April 12, 2012

On the eve of Prime Minister David Cameron’s visit to Burma, Burma Campaign UK called on him to highlight the serious on-going human rights abuses in the country, and the lack of legal democratic reform.

Despite reforms that have taken place, and allowing the NLD to compete in recent by-elections, human rights abuses have increased since President Thein Sein came to power last year.

On-going human rights abuses which the Prime Minister should raise with President Thein Sein include:
•        Hundreds of political prisoners still in jail, kept in appalling conditions. The International Committee of the Red Cross is still being denied access to prisons to assess conditions and number of prisoners.
•        An increase in Burmese Army attacks against ethnic minority civilians following the Burmese Army breaking ceasefires in Shan and Kachin States.
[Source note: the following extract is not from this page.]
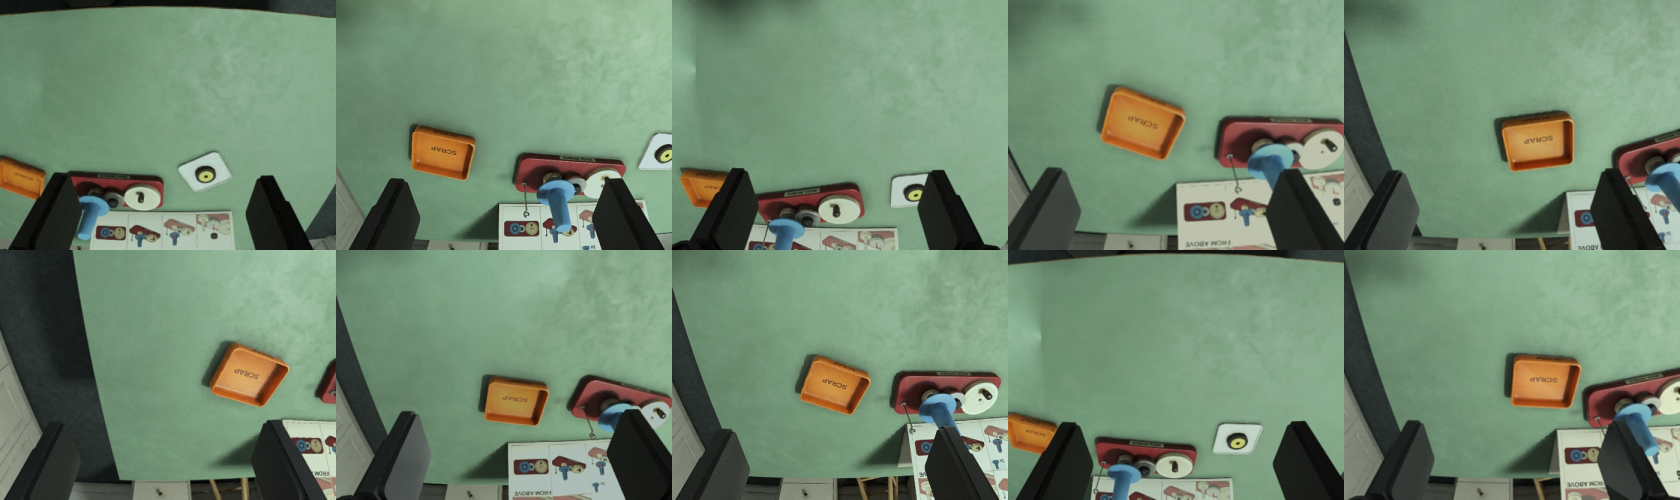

Human rights abuses committed by the Burmese Army in recent months include: Rape, extrajudicial killings, abductions, torture, deliberate targeting of civilians with mortar and machine gun fire, looting, beatings, forced labour and use of child soldiers.
•        The number of people forced to flee their homes who are now internal refugees has risen from around 70,000 in 2010 to more than 150,000 in 2011.
•        The continued blocking of humanitarian aid to internal refugees and other people in ethnic states.
•        Continuing severe repression of the Rohingya Muslim minority in Burma.

Not one repressive law has been repealed in Burma, and there has been no change to the constitution, which guarantees military control at every level of government in Burma.

“The changes in Burma appear impressive in the context of how bad things were before, but there is still a very long way to go to address continuing human rights abuses and start a transition to democracy,” said Zoya Phan, Campaigns Manager at Burma Campaign UK, and a refugee from Burma who twice spoke from the main stage at the Conservative Party conference. “We are yet to see the government or military give up any powers. Some smaller sanctions could now be relaxed to acknowledge and encourage further reform, but the Prime Minister must make it clear deeper reform is needed before all sanctions will be lifted.”

Burma Campaign UK also expressed disappointment that a business delegation is accompanying the Prime Minister on his trip to Burma, even though they will be there on tourist visas. This appears to contradict the government’s own policy of discouraging trade and investment in Burma. In opposition and in government, Prime Minister David Cameron and Foreign Secretary William Hague have shown a strong personal commitment to supporting Burma’s democracy movement. The presence of these businesspeople will open them up to criticism that trade interests, not human rights, are now driving policy on Burma.

In March the UN Special Rapporteur listed a series of human rights abuses, all committed in Burma in recent months, which could constitute war crimes and crimes against humanity. They include: ‘…grave violations of international human rights and humanitarian law, including attacks against the civilian population, extrajudicial killings, internal displacement, the use of human shields and forced labour, confiscation and destruction of property, and conflict-related sexual violence…’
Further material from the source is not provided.